Author: The Meat Eater
Published: January 26, 2023

A new article from MeatEater about why you should be spey casting while fly fishing. Check it out!

“There are a lot of reasons that people take up fly fishing. It’s an art with its own graceful casting methods and elegant techniques that take a seemingly limitless amount of challenge and advancement in skill in order to master. There’s dry fly fishing where you learn about matching the hatch and how to drift a floating fly serenely as possible on the surface of the river. There’s nymphing where you learn how to capitalize on a fish’s natural feeding instincts and how and where to present a fly beneath the surface of the water. Then there’s streamer fishing where you use large and gaudy fly patterns to trigger predatory fish like large trout, pike, and muskie, into smashing your fly like angry aquatic juggernauts.

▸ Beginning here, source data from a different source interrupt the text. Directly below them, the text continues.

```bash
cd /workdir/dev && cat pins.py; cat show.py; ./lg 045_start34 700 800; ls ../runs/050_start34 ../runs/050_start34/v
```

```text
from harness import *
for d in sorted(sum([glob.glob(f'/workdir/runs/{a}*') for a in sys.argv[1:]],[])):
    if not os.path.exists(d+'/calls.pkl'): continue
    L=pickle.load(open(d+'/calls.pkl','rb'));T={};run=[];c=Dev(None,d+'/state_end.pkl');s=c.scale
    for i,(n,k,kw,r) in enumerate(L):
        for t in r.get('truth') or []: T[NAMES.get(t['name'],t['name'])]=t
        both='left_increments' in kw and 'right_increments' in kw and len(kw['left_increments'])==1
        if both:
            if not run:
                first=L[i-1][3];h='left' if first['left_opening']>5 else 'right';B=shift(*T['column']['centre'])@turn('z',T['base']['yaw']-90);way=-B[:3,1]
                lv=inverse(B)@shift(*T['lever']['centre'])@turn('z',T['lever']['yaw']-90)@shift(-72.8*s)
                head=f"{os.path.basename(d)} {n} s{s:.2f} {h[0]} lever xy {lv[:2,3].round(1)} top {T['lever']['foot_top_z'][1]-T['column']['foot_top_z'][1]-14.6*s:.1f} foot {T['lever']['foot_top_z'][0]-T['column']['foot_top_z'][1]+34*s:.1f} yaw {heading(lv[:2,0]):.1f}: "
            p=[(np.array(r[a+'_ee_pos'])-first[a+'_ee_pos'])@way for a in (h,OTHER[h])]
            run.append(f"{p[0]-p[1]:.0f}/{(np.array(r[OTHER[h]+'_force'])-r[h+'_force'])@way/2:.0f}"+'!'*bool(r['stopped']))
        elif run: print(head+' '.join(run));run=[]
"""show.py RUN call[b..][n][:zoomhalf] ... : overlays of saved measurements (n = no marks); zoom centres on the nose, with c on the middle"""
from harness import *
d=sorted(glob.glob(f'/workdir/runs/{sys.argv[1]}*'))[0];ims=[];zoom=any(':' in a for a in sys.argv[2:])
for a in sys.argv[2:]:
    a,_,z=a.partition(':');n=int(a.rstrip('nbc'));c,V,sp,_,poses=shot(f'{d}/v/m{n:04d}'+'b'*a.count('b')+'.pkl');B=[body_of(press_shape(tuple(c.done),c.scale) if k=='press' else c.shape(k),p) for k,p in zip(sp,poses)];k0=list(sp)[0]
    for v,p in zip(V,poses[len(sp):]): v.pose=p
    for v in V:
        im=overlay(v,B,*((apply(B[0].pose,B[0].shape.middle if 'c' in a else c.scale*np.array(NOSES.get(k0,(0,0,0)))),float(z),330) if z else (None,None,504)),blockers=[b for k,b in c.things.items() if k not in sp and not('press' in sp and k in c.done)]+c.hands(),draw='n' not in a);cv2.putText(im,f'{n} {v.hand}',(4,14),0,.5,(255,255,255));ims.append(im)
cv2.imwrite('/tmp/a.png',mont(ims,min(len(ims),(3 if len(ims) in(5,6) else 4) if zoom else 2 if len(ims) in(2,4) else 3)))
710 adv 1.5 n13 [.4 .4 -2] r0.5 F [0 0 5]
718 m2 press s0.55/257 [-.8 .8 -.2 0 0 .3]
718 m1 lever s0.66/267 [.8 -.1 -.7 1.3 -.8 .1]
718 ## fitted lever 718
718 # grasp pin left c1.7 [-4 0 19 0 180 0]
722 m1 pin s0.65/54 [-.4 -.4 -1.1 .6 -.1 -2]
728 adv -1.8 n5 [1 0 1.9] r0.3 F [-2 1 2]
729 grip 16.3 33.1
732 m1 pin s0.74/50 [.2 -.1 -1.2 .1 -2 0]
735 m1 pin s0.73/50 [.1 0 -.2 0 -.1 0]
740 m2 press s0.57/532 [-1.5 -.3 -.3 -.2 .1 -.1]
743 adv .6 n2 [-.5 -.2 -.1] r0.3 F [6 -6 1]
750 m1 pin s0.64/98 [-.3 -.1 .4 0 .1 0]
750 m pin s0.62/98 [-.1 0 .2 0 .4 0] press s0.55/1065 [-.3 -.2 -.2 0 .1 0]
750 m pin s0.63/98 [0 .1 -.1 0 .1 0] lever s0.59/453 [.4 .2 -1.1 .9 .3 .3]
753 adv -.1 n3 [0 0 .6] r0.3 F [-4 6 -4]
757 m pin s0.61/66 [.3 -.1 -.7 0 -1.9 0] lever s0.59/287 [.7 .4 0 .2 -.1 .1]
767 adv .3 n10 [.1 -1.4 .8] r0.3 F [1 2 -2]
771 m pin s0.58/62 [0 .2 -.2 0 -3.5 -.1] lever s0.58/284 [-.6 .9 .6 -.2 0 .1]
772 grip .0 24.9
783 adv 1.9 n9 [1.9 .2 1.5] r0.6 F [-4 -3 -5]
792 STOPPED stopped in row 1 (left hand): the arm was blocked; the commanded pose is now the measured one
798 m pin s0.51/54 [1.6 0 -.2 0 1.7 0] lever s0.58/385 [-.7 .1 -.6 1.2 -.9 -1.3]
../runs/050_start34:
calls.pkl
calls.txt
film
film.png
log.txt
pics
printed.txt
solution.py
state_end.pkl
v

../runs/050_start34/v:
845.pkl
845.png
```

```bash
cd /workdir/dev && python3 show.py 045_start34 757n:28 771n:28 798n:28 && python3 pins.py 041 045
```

Every one of these fly-fishing techniques is a step you can take towards becoming a more complete fly angler and once learned, many believe themselves to be true masters of the art. However, there is another fly fishing technique that is often overlooked by your average fly fisherman. A technique that combines the best aspects of dry fly fishing, streamer fishing, and nymphing, that is an art form all its own. It’s a type of fly fishing that can take an angler’s game to an entirely different level and open them up to a whole new fly fishing world—I’m talking about Spey casting.

What Is Spey Casting?

Spey casting is a fly-fishing method that employs long fly rods and heavy shooting lines that allow an angler to cast great distances and cover massive amounts of water. The method lets you present your fly at a variety of different depths with control and precision, helping you find and catch fish on the fly that would be otherwise difficult to hook on your average fly fishing equipment.

Spey rods are long 11-to-16-foot dexterous fly rods with thick and heavy cores that are meant to be fished with two hands. Unlike traditional fly rods that are cast over the shoulder with fast hauls and hard throws to achieve distance, Spey rods are cast with long rolling sweeps that pull the line through the water, bending the rod and allowing you to fire the fly line a great distance with little to no effort. Fly reels and lines for Spey rods are specially designed to balance with the rod, with the fly lines coming in a variety of styles. These lines have heavy bellies and different thick shooting heads which can be mixed and matched depending on what flies you are using and what species of fish you are trying to catch.”